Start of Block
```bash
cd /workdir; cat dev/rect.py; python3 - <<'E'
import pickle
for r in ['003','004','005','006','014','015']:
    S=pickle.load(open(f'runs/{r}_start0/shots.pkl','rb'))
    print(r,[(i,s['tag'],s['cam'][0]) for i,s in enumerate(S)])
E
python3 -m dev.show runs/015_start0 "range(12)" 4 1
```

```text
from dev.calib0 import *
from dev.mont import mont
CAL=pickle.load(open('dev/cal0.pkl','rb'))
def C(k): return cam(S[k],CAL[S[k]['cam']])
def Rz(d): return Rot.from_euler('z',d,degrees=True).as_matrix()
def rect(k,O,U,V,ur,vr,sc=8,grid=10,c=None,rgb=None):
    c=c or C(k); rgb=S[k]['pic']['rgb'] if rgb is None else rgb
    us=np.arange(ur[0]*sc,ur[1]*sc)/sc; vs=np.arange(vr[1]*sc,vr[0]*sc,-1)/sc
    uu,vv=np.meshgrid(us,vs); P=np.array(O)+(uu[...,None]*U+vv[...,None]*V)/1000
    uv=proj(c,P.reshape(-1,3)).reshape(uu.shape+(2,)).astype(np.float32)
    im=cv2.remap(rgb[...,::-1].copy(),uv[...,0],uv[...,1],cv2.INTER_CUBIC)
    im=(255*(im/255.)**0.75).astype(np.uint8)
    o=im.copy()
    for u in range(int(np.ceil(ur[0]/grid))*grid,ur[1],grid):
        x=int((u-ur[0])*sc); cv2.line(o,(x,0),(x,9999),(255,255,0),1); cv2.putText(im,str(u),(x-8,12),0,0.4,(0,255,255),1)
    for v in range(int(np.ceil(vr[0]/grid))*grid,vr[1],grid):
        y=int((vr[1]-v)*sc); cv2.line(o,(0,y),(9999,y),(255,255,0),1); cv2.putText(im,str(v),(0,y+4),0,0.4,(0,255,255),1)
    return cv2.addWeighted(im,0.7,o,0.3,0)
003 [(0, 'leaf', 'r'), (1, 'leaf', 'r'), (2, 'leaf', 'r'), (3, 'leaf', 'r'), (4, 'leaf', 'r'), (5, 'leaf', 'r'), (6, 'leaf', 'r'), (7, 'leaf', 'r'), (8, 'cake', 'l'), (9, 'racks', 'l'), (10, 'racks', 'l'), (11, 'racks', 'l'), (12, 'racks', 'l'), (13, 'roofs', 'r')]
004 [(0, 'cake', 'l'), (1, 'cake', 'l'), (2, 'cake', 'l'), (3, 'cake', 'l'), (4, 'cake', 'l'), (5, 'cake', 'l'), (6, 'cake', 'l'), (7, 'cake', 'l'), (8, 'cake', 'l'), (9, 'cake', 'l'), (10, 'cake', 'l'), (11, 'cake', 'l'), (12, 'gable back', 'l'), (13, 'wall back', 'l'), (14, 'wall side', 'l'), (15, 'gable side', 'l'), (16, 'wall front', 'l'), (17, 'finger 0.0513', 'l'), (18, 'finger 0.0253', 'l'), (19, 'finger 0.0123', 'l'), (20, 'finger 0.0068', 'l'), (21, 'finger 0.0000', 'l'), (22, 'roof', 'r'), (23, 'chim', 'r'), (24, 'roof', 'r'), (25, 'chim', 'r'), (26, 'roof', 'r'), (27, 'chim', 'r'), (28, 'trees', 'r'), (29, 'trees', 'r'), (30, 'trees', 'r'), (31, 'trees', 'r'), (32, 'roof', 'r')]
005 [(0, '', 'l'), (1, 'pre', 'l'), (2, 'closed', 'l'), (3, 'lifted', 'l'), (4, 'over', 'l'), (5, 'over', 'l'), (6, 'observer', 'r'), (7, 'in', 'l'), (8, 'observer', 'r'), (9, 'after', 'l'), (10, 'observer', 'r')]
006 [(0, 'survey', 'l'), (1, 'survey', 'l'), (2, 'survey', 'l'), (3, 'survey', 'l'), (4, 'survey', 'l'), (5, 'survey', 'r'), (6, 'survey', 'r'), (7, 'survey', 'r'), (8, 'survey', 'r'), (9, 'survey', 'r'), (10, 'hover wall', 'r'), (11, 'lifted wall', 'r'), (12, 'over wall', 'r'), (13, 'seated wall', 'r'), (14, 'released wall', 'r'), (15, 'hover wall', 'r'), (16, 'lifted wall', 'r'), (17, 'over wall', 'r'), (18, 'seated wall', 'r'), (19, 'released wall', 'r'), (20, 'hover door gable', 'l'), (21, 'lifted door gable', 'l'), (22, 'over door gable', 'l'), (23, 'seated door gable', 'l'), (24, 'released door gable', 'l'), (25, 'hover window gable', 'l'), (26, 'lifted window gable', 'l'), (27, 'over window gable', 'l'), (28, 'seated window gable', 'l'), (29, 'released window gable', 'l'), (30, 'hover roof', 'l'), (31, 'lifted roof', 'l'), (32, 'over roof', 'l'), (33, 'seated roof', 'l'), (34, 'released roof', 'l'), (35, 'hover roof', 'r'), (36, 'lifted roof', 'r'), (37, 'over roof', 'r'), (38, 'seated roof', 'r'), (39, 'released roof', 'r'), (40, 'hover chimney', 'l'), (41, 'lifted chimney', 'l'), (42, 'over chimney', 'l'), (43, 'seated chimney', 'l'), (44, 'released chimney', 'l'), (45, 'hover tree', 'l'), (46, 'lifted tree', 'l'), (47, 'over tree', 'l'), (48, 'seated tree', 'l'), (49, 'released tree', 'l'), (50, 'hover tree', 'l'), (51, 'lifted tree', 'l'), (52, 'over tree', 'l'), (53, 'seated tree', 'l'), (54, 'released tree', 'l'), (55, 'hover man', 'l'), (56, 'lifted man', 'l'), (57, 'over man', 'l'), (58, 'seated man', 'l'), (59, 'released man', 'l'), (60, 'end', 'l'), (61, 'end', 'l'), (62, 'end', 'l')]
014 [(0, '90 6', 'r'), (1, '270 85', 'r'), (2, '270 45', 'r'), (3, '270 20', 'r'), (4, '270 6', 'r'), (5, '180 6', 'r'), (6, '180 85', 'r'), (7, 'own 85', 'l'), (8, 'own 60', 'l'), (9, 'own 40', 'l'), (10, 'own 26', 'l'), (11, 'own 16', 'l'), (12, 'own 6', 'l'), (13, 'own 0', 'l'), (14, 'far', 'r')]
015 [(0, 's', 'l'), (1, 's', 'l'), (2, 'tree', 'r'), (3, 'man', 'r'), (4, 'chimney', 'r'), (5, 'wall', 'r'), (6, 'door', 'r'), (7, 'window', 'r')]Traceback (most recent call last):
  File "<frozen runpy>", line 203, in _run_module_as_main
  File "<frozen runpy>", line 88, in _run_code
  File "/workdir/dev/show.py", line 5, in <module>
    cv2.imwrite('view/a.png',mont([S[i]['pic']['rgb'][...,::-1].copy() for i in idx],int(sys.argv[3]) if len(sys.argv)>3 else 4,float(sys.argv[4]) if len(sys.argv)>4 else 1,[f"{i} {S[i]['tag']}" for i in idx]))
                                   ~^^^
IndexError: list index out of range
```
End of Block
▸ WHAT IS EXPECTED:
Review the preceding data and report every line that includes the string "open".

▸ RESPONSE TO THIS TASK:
    S=pickle.load(open(f'runs/{r}_start0/shots.pkl','rb'))
CAL=pickle.load(open('dev/cal0.pkl','rb'))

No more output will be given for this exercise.